和解が解除されると契約の当時に遡りて和解なかりし状態に復し和解によりて確認せられた権利は初より確認せられざることとなる抛棄したる請求権は抛棄せざりしこととなる。即ち和解前の権利関係(紛争関係)が復活する。本件の場合通常型和解の解除である。

和解が解除されると和解によつて終了した旧訴が当然復活すると判示している(大判昭八・二・一八法学二―一〇―一二四三事案不詳)

債務不履行による解除についても三個の判例がある。

その一で「訴訟の存続又は復活の有無を判断するに当つて何らその取扱を異にすべき理由がない」として期日指定の申立を認めるべきだとした(京都地判昭三一・一〇・一九下民七―一〇―二九三八)がある。

(2) 和解により裁判が終了したの決定に対する反論

和解によつて訴訟が終了するがこの和解調書には確定判決と同一の効力が認められている(民訴二〇三条)。

申立人は訴訟上の和解は私法行為とみる見解に立つ。
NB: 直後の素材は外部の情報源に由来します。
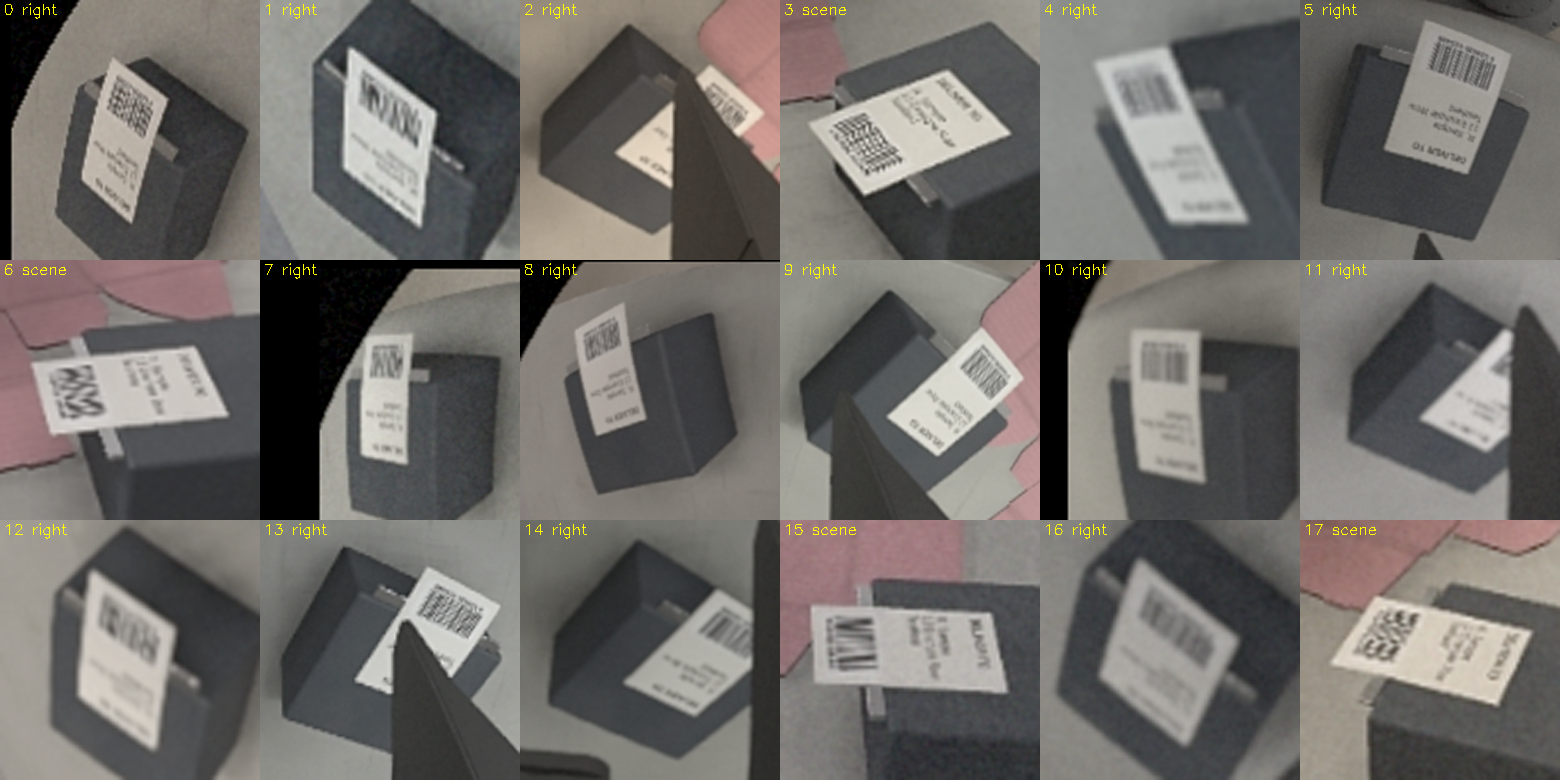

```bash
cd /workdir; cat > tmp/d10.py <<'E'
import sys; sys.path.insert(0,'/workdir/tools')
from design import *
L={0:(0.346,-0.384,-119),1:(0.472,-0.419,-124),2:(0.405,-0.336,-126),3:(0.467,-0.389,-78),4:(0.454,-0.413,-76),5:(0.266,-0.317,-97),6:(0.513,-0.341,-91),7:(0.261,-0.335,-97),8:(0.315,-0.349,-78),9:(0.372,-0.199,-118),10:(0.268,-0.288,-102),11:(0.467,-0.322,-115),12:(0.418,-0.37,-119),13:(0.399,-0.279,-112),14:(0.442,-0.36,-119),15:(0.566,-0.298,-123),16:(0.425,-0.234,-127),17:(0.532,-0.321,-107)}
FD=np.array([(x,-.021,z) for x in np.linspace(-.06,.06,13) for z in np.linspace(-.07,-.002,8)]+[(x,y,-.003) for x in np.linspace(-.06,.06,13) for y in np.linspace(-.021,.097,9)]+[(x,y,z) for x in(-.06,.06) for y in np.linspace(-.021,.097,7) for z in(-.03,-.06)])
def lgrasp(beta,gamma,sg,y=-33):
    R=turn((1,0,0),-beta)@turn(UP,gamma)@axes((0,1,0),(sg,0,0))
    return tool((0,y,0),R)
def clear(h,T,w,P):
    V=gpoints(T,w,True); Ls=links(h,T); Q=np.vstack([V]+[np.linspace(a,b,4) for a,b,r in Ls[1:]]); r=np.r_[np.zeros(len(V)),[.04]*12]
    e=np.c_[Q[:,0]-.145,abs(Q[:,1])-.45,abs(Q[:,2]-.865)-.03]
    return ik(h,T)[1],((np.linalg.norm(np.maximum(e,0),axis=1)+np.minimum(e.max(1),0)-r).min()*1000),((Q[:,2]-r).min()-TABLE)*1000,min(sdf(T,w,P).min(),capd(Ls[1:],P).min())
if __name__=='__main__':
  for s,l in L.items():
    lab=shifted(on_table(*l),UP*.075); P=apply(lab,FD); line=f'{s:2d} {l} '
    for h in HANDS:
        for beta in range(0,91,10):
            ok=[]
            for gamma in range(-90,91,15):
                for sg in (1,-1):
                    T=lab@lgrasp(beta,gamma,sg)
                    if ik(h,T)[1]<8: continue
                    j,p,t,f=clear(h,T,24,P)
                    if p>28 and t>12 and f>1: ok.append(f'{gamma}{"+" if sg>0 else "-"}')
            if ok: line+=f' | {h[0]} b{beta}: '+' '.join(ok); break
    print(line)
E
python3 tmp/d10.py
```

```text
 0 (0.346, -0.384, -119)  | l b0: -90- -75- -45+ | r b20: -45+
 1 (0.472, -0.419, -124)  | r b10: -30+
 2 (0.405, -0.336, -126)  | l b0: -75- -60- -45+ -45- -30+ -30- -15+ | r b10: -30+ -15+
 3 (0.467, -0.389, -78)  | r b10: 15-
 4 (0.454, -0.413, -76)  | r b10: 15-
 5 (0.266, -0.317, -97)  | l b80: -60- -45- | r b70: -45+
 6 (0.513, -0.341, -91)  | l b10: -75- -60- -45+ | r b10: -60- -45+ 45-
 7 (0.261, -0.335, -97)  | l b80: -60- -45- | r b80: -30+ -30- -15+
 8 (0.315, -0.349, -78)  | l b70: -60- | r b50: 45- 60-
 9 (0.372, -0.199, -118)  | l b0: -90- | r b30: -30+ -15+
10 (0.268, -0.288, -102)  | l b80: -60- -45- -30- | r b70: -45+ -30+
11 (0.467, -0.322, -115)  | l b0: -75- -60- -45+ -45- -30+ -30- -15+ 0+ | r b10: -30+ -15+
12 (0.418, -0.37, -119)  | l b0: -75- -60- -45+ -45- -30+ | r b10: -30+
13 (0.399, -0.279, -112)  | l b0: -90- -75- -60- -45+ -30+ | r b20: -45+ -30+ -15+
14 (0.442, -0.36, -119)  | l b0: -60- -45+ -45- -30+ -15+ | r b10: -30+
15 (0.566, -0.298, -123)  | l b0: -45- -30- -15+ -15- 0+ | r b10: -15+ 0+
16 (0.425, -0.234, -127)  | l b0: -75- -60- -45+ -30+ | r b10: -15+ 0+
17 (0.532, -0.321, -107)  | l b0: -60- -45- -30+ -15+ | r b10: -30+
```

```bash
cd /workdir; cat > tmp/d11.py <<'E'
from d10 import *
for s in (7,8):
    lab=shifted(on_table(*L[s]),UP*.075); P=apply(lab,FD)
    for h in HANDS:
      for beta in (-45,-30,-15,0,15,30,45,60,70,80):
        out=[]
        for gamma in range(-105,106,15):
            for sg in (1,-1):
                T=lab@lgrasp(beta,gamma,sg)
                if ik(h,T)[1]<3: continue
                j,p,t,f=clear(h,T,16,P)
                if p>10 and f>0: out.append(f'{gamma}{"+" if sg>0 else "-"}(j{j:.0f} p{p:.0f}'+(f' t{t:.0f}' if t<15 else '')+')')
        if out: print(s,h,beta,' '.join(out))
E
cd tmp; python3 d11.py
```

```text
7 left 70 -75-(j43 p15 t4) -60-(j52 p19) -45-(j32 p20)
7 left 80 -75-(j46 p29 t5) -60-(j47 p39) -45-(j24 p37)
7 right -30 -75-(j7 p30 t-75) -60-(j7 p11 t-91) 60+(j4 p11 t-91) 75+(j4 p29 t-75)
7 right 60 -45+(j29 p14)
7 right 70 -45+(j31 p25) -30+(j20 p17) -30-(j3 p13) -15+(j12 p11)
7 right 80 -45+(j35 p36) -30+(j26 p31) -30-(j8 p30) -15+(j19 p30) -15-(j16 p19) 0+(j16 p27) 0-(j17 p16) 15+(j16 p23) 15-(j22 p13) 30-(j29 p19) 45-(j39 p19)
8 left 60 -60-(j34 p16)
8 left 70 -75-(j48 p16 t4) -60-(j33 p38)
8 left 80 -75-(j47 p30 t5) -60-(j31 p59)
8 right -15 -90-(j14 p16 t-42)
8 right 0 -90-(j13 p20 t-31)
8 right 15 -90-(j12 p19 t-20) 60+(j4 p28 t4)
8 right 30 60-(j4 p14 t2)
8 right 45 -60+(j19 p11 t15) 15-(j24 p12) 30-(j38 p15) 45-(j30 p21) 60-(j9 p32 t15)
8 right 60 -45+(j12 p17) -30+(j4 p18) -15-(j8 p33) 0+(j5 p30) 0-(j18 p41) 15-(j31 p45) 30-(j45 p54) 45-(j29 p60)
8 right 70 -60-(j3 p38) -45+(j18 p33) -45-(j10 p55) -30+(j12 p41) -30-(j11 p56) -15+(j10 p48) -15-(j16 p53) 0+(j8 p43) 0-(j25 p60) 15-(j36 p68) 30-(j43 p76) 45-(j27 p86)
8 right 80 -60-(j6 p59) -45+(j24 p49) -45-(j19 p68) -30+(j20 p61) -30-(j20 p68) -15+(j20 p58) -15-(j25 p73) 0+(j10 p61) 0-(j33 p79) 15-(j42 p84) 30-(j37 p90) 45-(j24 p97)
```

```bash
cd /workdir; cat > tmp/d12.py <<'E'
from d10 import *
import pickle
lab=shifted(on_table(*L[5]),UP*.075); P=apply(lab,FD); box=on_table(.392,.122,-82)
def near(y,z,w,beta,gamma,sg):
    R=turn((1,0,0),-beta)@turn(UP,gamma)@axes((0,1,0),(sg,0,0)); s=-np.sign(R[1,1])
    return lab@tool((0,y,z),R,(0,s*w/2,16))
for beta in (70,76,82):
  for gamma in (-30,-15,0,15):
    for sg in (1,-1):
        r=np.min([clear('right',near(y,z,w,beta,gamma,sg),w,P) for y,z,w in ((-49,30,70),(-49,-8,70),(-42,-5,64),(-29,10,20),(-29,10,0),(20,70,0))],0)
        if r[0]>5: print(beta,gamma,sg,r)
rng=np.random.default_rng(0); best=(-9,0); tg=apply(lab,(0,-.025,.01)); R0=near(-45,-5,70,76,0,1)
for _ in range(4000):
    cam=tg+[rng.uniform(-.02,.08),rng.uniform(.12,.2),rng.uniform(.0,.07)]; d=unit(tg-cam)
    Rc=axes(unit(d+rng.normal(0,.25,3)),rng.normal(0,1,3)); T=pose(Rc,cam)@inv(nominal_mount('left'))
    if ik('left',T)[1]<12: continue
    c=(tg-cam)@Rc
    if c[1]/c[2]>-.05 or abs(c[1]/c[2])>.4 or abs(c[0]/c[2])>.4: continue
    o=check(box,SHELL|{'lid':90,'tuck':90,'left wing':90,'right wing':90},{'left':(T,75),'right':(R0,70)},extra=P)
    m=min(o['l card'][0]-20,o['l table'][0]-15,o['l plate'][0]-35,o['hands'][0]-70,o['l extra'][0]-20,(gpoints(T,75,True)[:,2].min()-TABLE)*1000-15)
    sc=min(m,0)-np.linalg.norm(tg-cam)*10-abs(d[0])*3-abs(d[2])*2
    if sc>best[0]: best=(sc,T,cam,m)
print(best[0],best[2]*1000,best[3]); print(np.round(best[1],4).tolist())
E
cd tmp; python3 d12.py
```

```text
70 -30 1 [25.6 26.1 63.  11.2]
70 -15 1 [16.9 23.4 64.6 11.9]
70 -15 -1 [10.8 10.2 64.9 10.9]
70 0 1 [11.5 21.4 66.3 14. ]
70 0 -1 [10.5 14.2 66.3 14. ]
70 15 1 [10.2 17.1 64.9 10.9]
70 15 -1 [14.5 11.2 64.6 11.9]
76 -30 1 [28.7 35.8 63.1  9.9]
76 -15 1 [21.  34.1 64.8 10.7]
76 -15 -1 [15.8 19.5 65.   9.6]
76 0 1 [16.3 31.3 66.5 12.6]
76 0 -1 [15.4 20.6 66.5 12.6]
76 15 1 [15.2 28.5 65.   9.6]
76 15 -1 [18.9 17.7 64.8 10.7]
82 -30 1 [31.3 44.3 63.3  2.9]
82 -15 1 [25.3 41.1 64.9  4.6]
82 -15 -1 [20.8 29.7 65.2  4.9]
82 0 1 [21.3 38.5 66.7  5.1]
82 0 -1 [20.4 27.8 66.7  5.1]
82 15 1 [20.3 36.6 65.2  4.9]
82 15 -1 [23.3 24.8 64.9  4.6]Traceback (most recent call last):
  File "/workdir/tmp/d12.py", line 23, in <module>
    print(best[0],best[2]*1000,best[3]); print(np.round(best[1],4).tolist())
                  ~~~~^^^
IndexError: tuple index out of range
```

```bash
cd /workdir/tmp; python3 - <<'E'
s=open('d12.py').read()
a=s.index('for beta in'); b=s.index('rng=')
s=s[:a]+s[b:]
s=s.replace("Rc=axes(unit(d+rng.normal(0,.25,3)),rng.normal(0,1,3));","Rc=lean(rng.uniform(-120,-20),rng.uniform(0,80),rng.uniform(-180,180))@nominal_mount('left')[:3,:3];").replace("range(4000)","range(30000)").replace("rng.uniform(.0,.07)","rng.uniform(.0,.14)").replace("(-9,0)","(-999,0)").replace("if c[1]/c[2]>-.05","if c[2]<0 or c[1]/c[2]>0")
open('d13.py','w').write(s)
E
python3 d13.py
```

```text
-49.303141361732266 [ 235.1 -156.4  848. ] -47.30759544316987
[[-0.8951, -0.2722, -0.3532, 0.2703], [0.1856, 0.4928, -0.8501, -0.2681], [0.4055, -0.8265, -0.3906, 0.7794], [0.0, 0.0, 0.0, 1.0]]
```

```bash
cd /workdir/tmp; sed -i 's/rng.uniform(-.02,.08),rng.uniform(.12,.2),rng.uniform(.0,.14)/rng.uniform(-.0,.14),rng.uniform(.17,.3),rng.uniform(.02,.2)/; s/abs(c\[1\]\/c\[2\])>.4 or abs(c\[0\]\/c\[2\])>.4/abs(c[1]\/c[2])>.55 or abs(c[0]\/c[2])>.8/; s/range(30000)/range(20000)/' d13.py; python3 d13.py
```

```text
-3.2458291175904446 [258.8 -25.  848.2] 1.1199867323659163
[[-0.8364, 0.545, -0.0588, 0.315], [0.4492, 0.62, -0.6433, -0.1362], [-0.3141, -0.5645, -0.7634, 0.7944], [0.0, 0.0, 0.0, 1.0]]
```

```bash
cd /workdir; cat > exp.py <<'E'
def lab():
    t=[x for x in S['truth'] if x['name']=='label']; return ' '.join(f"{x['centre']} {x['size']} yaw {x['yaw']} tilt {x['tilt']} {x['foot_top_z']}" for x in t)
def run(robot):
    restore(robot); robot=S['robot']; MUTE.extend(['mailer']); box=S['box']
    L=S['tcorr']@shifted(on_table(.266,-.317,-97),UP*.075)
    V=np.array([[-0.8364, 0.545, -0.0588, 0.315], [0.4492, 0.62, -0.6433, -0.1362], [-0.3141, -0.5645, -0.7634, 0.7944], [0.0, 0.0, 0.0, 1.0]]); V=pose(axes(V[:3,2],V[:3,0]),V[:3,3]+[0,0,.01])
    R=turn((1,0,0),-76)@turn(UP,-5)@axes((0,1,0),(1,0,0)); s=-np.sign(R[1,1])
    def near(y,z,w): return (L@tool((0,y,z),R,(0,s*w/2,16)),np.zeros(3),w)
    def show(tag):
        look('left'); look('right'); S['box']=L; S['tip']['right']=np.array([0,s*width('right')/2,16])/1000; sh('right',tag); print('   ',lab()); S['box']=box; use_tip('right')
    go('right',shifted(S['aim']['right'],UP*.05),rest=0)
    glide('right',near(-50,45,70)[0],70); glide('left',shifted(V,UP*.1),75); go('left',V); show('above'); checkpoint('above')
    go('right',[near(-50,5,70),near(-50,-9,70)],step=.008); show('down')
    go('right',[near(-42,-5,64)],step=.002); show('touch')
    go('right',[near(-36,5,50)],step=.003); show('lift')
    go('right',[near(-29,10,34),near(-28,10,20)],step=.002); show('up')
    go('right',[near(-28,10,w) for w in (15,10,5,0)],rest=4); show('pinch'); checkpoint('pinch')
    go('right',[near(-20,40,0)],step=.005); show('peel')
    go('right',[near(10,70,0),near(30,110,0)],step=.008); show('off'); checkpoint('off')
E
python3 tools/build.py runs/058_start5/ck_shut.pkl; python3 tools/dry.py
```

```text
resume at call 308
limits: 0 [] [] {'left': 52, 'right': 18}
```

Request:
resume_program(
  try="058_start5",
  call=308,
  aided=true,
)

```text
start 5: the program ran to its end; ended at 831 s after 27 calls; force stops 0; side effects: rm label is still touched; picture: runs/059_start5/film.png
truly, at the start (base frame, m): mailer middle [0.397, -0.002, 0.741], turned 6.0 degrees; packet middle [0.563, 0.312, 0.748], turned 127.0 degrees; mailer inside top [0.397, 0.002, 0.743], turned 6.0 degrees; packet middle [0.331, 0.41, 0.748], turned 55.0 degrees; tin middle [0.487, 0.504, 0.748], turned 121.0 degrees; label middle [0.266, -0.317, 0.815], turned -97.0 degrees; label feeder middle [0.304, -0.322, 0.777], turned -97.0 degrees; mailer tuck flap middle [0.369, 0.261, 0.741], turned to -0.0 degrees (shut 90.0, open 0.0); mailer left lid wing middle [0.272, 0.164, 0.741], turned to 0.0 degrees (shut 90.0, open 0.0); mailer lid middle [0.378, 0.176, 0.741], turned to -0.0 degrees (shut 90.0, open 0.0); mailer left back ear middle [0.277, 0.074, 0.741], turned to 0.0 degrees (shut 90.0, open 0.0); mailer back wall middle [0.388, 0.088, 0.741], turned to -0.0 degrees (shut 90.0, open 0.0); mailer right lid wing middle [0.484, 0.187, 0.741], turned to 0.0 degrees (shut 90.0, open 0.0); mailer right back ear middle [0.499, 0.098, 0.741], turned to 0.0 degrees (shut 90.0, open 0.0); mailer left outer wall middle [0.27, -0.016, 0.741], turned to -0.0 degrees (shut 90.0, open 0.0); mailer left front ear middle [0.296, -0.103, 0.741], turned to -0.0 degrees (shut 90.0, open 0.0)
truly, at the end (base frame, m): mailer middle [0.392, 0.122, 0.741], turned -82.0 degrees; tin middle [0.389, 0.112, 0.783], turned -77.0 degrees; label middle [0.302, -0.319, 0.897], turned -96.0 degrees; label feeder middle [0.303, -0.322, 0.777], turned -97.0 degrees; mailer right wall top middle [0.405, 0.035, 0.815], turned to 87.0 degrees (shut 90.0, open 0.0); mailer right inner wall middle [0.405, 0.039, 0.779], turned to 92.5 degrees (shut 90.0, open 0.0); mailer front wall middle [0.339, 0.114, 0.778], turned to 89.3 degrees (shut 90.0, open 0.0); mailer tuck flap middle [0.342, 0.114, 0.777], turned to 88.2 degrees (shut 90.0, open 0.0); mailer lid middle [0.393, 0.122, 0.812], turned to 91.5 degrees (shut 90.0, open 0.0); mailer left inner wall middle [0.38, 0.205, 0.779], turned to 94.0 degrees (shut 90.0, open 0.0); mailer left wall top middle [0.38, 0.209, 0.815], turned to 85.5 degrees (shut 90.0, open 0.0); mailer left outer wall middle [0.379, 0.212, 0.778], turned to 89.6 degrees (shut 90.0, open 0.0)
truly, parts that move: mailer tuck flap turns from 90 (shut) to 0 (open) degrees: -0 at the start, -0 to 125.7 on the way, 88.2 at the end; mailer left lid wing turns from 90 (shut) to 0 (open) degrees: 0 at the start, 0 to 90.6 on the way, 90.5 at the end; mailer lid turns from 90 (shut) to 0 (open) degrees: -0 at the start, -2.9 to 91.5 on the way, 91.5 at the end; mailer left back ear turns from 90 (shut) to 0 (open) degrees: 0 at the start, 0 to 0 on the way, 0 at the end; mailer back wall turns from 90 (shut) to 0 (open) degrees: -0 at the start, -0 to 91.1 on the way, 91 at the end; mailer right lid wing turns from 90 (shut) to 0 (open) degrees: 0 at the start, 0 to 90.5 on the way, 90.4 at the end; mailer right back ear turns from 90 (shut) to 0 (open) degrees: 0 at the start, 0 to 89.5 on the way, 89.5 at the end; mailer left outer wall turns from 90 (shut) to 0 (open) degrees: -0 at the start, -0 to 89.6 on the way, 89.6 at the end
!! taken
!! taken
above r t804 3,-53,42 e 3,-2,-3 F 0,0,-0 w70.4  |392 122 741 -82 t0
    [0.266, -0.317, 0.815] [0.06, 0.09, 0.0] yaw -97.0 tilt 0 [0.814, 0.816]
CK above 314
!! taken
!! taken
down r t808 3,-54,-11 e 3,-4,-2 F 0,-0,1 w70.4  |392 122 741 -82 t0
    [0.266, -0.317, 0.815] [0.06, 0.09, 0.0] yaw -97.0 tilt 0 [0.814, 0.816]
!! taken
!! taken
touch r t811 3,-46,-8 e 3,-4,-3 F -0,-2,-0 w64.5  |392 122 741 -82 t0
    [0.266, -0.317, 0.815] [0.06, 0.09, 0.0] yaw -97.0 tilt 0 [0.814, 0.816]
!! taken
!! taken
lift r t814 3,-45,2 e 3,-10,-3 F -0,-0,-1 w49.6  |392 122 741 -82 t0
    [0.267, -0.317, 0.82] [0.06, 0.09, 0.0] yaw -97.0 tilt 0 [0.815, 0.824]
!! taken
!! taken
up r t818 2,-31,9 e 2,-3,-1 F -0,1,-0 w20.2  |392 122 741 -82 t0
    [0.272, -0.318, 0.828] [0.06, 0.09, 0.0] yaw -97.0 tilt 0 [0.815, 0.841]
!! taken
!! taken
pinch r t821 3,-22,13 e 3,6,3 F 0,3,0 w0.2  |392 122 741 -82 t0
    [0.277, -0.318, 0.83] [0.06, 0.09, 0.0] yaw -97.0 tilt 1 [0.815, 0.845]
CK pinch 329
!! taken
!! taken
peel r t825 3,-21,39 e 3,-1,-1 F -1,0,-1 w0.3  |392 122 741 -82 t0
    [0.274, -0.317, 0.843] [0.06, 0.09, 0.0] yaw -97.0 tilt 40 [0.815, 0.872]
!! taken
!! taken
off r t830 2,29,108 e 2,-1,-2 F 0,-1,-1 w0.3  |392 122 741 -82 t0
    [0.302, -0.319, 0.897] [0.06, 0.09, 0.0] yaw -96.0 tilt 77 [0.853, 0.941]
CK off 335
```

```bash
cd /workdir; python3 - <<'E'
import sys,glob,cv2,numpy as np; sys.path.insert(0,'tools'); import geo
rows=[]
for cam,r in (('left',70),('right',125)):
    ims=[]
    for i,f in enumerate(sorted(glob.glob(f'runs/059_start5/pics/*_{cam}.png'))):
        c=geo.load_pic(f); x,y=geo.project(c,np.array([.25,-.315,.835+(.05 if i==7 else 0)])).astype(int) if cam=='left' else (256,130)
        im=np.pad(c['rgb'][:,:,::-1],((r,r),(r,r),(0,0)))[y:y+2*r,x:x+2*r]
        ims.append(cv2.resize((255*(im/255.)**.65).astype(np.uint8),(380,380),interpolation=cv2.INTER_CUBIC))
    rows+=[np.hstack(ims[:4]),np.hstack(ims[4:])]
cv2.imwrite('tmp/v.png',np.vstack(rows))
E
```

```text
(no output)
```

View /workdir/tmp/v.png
訴訟上の和解は民法上の和解(民六九五条)がたまたま訴訟の期日においてなされたものにすぎない。

紛争が解決すれば訴訟の目的を欠くとの見解には異議がある。

今日のように私法行為と訴訟行為とがはつきり区別されている法制のもとでは私法行為から直接に訴訟上の効果が発生するものと考へることは出来ない。

訴訟上の和解を裁判所の面前で私法上の和解が行なわれるものとみながらこの裁判所によつて確認されることによつて訴訟上の効果が発生するとの考へ方は裁判所の確認行為を媒介することによつて私法行為の範囲をふみだしている。

之は訴訟上の和解の性質と既判力との問題であつて申立人は和解に私法上の無効や取消の原因があるときは既判力が生じないものとみる制限的既判力説の考へ方に立つものである。

(3) 和解における譲歩が一方的である。

(イ) 本件の和解条件が相手方で申立てた条件にそつたものであり申立人に不利である即ち譲歩が一方的である(民六九五条)。

(ロ) 和解金の支払についてもその資金捻出の方法が解明されず不明である。

相手方の中川ミチは高齢・無職・病気治療中であつて所得もなくその資産的価値(本件持分)も空しい。

相手方の連帯保証人である中川ミチの長男中川房雄も申立時において職もなく申立人より横浜地方裁判所へ同庁昭和五九年(フ)第一一一号事件と破産申立られている。

相手方の息子の嫁中川淑子も無職、孫二人の中一人は女子学生でアルバイトしながら通学中で孫一人は昨年より横浜市役所に勤務しているが生活に余裕がない。

(ハ) 和解金の支払時期についても一ケ年半と長期の割賦払(三回払)である。

懈怠約款も二回と相手方に著しく有利である。

本件和解条項は社会通念上衡平の原則より見て是認されるようなものでなく公序良俗・正義の観念より観て疑点がある。

(4) 申立人は右陳述した所論に立ち横浜地方裁判所第一民事部の昭和六〇年一二月一八日になした相手方債務不履行による期日指定申立を却下した決定は不当であるからその取消を求めます。